Intrinsic antiferromagnetic half-metal and topological phases from the ferrovalley states of the sliding bilayer altermagnets
摘要
Altermagnetism is characterized by non-relativistic spin splitting and zero total magnetic moments. Herein, we identify intrinsic antiferromagnetic half-metallic phases and topological phases emerging from the ferrovalley states of sliding bilayer altermagnets. Taking the V2OSSe system for example, first-principles calculations indicate that the spin-dependent interlayer hopping in the ferrovalley state ensures a direct gap in one valley (one spin channel) and band inversion in the other valley (opposite spin channel), which is manifested as an intrinsic antiferromagnetic half-metal. The microscopic model and effective Hamiltonian employed in this research confirm the universal spin-dependent interlayer hopping in the sliding altermagnet bilayer.
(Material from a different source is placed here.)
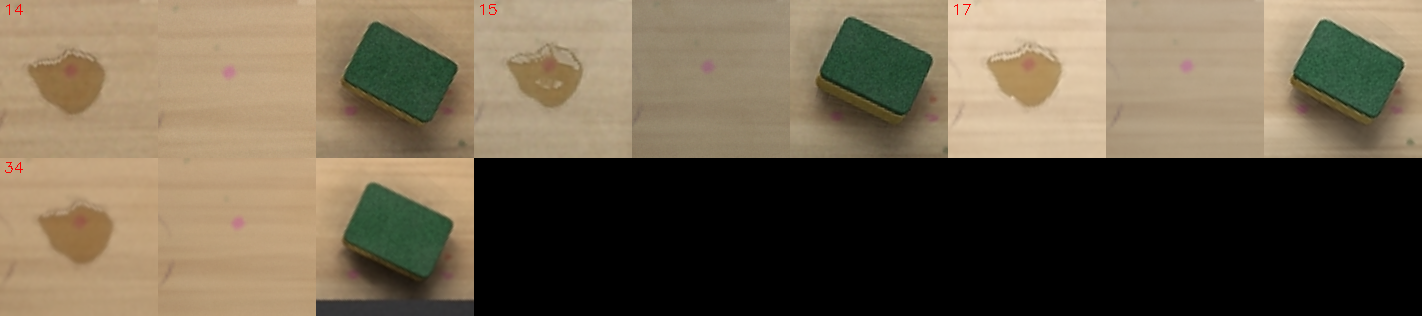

Further calculations imply the existence of Chern insulators and gapless surface states in the sliding altermagnet bilayer. Adjusting the sliding direction can achieve the transition between different half-metals with conducting electrons of different spins, accompanied by the switching of gapless surface states of opposite spins. This work proposes a roadmap to achieve the intrinsic antiferromagnetic half-metals, laying the foundation for potential applications of intrinsic antiferromagnetic half-metals and topological phases in spintronics.